On May 17, 2011, Fairleigh Dickinson University bestowed the degree of Doctor of Humane Letters, honoris causa, upon Mark A. Meyer. The university citation reads, in part: "Fairleigh Dickinson applauds you as an honored son for embracing the promise of other cultures, working tirelessly to promote the rule of law in a developing region and building international relationships based on mutual cooperation." In his commencement address Meyer told the nearly 3,000 graduates that "the future belongs to those who believe in the beauty of their dreams." Mr. Meyer is a member of the Executive Council of Fairleigh Dickinson University's School of Public and Global Affairs and lectures there on Foreign Investment in Emerging Markets.

==Professional and Personal Background==
Meyer is an attorney admitted to practice in the state of New York and is a member of Herzfeld & Rubin, P.C. He received an undergraduate degree from Fairleigh Dickinson University in 1968, a juris doctor degree from St.
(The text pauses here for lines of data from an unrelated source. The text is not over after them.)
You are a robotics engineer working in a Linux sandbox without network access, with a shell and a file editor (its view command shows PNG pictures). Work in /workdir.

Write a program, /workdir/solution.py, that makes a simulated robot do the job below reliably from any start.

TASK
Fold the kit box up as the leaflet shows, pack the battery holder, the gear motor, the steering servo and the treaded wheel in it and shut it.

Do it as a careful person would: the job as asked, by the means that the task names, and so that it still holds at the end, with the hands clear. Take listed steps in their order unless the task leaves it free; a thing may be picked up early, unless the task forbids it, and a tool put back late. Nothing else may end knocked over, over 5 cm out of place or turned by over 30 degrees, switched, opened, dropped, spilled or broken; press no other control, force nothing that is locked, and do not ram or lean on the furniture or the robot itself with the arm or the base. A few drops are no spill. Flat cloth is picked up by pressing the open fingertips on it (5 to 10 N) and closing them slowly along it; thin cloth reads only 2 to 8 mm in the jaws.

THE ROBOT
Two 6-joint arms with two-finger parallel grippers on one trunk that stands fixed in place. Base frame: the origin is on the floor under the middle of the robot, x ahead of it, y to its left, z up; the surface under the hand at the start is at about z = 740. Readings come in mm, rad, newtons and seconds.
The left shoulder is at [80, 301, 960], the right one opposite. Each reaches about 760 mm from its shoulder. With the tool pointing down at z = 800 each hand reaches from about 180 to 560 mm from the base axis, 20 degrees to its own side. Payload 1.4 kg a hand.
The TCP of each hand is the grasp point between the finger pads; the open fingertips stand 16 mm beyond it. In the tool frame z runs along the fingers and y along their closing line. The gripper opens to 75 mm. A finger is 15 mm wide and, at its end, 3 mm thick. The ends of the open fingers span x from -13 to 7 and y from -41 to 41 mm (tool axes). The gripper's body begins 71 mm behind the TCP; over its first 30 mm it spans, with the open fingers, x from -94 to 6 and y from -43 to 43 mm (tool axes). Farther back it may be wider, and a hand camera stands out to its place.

John's University School of Law in 1971 and an LLM degree from Harvard Law School in 1972. He has been teaching a course on Transactions in Emerging Markets at St. John's University School of Law since 2005 as an adjunct professor of law.

In 2021, Meyer became Chair of the New York City Bar Association's Council on International Affairs, which coordinates the activities of the 16 New York City Bar Association committees addressing international affairs and considers broad-based international and comparative law issues. He has also been the Chair of the Foreign and Comparative Law Committee of the New York City Bar Association and, while Chair of the European Affairs Committee of the New York City Bar, he led the mission which authored an influential report in 2006 on the violations of international law in Moldova's separatist enclave of Transnistria which became a United Nations document and formed the basis for a resolution of the Government of Moldova adopting a plan of action to utilize the rule of law to resolve the Transnistrian crisis. He is also an elected member of the Atlantic Council. He has been co-chair of the New York State Bar Association's Committee on Public International Law since 2009.

Meyer is of German-Jewish heritage, both of his parents having fled that country in 1940 to New York. The lives of his paternal grandparents, who were murdered at Auschwitz in 1942, were recently the topic of an extensive history of the Holocaust in their native town of Gelsenkirchen, Germany.